In Daniell v. Shaw the Court found that such an act if valid to be an incumbrance, and that the complainant, the vendor, did not have a marketable title. And then said:

*286“The plaintiff asks us to declare his title good, by declaring the statute unconstitutional. The defendant ought not to be compelled to accept such a title.”

But where as here the Court has a decided conviction upon á point raised in the case, the conviction may without any impropriety be stated.

It is well settled on reasonable grounds that a statute such as the above is invalid if applicable.

“A statute denying compensation for any building erected on land after filing a map of a proposed street across it, although proceedings to open the street or condemn the land have not been begun, and perhaps never will be, is unconstitutional as depriving the owner of property without just compensation.” 36 L. R. A. (N. S.) 278, note; Forster v. Scott, 136 N. Y. 577, 32 N. E. 976, 18 L. R. A. 543; Moale v. Baltimore, 5 Md. 314, 61 Am. Dec. 276; People v. Priest, 206 N. Y. 274, 99 N. E. 547—approving and following Forster v. Scott.

In Forster v. Scott, 136 N. Y. 577, 32 N. E. 976, there was a statute denying compensation for any building erected on land after filing a map of a proposed street across it, and it was held that it deprives the owner of his property, without just compensation and was, therefore, unconstitutional, though proceedings to open the street or condemn the land may not have been begun and may never be. If valid, the act impairs the value of the property and is an incumbrance, for it restricts the use of the property in that it could not be used for building purposes, except at the risk of the owner of losing the cost of the building at some time in the future:

• “Whenever a law deprives the owner of the beneficial use and free enjoyment of his property, or imposes restraint upon such use and enjoyment that materially affects its value, without legal process or compensation, it deprives him of his property within the meaning of the Constitution.”

And, further, actual physical taking is not necessary so long as free use and enjoyment is affected.

In Moale v. City of Baltimore, 5 Md. 314, 61 Am. Dec. 276, a statute that no person shall be entitled to damages for any improvement, unless the same shall have been made or erected before the laying out or locating such street, denies the owner of the use of his land without compensation and is unconstitutional and void. See, also, City of St. Louis v. Hill, 116 Mo. 527, 22 S. W. *287861, 21 L. R. A. 226. These authorities are convincing and none have been found to support a contrary view or uphold the validity of an enactment such as this provision of the charter of the city.

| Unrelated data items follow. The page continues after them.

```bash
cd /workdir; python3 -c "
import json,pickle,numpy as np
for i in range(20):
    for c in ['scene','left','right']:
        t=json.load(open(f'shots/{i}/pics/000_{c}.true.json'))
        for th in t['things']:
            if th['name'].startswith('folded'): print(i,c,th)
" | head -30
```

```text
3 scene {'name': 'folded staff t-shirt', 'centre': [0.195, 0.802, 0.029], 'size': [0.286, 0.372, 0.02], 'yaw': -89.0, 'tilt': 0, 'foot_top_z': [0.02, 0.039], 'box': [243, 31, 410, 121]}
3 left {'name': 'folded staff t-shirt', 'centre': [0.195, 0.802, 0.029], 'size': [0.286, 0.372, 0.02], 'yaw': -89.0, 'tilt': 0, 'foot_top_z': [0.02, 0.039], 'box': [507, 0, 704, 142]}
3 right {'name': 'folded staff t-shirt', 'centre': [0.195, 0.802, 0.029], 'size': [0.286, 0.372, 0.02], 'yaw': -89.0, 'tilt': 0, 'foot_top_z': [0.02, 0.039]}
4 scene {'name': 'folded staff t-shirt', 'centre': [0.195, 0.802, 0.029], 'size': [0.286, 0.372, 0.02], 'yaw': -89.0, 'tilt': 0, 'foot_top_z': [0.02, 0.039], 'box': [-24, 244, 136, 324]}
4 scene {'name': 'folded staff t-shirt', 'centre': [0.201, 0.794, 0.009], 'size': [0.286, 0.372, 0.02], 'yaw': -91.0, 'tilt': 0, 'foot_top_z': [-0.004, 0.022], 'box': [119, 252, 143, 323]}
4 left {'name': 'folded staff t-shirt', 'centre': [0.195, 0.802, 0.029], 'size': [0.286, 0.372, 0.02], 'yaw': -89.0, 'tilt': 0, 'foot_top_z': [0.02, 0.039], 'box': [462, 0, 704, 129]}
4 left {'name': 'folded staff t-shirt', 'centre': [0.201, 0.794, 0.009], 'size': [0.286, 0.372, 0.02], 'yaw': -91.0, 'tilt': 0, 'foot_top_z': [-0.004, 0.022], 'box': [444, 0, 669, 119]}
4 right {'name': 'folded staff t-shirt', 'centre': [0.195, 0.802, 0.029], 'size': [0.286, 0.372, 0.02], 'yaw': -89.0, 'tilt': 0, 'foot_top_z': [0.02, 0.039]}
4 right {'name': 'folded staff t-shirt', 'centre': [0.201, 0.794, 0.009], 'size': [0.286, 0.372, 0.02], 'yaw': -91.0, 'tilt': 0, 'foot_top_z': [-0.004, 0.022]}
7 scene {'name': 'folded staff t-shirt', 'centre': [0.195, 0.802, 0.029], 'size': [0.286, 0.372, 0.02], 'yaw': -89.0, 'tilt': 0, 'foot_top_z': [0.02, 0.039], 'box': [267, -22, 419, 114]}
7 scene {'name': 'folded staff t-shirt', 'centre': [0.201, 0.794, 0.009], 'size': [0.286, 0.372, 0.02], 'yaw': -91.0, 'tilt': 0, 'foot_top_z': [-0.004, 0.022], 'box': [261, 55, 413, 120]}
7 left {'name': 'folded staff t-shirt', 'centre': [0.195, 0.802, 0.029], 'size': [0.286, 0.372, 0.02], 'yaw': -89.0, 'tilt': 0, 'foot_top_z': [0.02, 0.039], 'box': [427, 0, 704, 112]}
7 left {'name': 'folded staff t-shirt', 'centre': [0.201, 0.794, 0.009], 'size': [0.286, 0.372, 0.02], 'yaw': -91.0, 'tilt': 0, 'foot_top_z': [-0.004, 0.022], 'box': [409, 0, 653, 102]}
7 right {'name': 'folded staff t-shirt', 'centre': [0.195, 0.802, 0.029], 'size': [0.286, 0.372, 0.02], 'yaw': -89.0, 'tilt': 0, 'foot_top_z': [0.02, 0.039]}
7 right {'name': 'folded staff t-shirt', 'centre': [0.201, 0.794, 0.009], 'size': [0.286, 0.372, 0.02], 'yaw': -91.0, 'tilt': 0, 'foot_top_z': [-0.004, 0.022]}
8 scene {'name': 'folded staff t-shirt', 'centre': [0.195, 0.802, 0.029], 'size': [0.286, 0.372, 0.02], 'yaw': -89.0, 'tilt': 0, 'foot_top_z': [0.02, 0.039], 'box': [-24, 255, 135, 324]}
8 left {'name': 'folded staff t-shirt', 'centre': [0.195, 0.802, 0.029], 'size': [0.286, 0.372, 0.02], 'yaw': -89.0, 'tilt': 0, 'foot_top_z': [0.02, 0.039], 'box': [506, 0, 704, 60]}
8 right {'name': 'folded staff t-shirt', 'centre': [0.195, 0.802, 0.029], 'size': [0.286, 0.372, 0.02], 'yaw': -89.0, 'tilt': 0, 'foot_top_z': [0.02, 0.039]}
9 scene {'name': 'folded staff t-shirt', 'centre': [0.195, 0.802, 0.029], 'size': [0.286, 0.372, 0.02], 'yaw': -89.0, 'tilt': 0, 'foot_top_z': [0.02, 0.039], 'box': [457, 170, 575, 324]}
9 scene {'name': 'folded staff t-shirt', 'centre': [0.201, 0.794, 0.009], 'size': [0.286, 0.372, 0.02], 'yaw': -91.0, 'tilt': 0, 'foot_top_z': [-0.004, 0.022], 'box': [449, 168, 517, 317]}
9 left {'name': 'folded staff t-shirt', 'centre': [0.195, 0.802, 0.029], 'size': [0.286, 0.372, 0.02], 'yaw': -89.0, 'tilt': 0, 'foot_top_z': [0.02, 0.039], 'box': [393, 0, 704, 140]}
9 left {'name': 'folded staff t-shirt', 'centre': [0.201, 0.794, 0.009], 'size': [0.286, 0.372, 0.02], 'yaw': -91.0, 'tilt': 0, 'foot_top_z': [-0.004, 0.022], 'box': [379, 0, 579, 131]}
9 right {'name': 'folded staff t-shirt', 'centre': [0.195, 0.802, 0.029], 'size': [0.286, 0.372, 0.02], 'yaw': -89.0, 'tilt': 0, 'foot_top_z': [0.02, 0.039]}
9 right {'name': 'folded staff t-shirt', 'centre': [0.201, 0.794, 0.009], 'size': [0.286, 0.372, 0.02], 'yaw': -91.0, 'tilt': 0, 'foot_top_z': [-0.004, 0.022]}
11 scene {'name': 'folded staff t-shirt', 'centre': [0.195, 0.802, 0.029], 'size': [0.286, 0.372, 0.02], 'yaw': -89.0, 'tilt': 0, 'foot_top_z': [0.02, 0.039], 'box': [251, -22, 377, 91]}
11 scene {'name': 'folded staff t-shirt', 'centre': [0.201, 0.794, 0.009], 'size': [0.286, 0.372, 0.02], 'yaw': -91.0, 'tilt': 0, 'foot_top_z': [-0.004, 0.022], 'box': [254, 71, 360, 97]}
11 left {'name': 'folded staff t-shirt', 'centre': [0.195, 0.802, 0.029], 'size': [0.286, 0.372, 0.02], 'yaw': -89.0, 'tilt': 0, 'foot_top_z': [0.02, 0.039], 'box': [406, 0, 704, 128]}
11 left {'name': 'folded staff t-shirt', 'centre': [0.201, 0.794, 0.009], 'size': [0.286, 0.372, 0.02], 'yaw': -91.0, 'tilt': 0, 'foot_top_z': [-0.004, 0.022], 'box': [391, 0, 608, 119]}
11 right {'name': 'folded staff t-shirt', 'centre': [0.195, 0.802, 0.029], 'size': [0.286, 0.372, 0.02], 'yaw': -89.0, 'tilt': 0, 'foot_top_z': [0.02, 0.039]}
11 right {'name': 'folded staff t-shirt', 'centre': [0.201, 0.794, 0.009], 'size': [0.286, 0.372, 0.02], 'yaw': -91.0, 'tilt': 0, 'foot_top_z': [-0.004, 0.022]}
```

For the defendant there were other principles invoked, such as hardship on the buyer resulting from his loss of a sale of the property at a handsome profit, the depreciation in value of the property, and his parting with the moneys with which he expected to pay for the property, and other reasons why it would be inequitable to compel him now to take the property. But no opinion is expressed on these points.

There is here shown no sufficient reasons for the exercise of that discretion vested in a court of equity to compel the buyer to take this property no#, and it is more just to hold the parties . to a performance of the contract they have made and not to relieve one of them of the consequences of an inexcusable failure to perform her part of the contract. At that time when it was the duty of the vendor to convey the land she had sold she did not have a good marketable title to all of it in fee simple, and unreasonably failed to perfect her title in time to comply with the terms of her agreement.

The complainant will be denied relief against the defendant, and her bill must be dismissed with costs of all parties on her.

Let a decree be entered accordingly.